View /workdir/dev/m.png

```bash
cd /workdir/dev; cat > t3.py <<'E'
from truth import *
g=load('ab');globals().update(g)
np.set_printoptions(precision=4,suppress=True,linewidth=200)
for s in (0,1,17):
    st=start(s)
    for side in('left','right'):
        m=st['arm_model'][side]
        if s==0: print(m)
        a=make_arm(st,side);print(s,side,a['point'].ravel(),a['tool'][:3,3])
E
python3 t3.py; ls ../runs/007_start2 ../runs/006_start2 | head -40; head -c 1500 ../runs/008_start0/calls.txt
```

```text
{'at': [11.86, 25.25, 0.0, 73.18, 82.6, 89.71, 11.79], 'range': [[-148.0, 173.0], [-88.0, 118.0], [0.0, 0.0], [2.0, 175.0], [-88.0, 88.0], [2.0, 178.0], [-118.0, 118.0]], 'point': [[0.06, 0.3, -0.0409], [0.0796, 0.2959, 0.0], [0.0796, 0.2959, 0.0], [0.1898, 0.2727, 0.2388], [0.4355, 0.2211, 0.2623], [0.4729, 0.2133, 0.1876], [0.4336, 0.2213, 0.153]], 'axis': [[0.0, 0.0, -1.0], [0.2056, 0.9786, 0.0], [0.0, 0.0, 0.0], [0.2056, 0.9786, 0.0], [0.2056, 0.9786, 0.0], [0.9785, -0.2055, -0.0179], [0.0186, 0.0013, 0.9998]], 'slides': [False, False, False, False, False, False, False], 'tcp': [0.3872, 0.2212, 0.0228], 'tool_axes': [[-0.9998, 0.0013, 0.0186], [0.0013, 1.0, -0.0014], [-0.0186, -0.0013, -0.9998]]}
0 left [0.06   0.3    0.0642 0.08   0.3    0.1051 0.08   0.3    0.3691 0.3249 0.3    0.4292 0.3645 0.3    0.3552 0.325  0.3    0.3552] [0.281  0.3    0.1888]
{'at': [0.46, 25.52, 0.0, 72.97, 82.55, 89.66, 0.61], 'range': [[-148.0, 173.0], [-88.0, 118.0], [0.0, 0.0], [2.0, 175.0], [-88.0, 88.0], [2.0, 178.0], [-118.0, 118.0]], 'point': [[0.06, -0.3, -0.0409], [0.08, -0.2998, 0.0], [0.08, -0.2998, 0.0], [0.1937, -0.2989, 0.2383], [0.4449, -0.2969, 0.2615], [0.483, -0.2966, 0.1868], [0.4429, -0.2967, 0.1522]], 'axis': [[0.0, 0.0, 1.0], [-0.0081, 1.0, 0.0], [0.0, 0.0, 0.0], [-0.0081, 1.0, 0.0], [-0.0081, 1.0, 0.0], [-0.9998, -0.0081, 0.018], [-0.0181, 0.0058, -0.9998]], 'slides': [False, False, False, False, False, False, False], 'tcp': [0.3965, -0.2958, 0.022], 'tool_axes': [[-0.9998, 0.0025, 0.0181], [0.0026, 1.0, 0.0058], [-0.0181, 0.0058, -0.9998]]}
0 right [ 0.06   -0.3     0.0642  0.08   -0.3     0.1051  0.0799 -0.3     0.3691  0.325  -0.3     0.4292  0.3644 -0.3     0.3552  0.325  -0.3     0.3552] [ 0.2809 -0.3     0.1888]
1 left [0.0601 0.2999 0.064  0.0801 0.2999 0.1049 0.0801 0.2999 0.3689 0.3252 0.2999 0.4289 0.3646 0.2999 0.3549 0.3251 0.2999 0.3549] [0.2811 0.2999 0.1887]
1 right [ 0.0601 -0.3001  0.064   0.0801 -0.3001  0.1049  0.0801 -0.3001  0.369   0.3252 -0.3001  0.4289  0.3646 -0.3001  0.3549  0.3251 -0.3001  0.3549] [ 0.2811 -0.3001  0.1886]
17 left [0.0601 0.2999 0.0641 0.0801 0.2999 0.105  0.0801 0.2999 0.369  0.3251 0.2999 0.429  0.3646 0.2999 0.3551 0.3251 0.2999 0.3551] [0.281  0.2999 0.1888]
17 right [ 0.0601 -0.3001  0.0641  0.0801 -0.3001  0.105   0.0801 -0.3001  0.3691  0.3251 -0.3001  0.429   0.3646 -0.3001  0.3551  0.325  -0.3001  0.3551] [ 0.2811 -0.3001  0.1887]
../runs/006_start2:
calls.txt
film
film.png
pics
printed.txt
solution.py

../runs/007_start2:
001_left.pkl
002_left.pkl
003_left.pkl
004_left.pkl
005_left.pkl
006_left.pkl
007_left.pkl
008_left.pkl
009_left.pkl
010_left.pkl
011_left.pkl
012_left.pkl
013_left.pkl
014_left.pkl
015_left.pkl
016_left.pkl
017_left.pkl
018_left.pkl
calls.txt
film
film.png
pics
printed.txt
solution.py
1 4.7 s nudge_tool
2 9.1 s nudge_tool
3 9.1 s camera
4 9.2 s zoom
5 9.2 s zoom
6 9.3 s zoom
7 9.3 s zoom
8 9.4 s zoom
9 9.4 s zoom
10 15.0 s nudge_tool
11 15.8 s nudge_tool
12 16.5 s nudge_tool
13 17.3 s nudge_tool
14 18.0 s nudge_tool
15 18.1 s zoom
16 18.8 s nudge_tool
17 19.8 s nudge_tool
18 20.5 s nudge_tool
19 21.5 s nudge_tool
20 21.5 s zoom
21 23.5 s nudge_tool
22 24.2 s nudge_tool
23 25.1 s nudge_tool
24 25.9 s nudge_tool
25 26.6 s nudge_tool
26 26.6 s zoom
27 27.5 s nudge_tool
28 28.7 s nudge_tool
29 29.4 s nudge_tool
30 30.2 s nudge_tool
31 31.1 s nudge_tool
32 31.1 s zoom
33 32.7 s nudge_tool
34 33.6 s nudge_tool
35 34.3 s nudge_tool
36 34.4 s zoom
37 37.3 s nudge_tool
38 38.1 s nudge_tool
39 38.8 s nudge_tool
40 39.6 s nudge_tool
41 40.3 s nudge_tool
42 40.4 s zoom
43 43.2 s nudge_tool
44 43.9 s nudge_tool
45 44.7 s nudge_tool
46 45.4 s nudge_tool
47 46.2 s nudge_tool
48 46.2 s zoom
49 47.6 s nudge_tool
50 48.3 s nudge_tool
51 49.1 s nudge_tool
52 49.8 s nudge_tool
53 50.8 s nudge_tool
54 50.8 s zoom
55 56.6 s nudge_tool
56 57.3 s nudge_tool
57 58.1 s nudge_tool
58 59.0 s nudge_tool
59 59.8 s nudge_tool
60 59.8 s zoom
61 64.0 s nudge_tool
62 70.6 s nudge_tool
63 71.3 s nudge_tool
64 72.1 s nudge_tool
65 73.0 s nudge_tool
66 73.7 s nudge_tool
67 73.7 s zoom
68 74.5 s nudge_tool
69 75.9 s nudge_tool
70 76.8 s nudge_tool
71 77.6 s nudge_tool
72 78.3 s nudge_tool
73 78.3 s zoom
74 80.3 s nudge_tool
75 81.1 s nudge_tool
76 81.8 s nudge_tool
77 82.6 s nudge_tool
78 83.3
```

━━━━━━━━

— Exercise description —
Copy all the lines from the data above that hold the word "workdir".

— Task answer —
View /workdir/dev/m.png
cd /workdir/dev; cat > t3.py <<'E'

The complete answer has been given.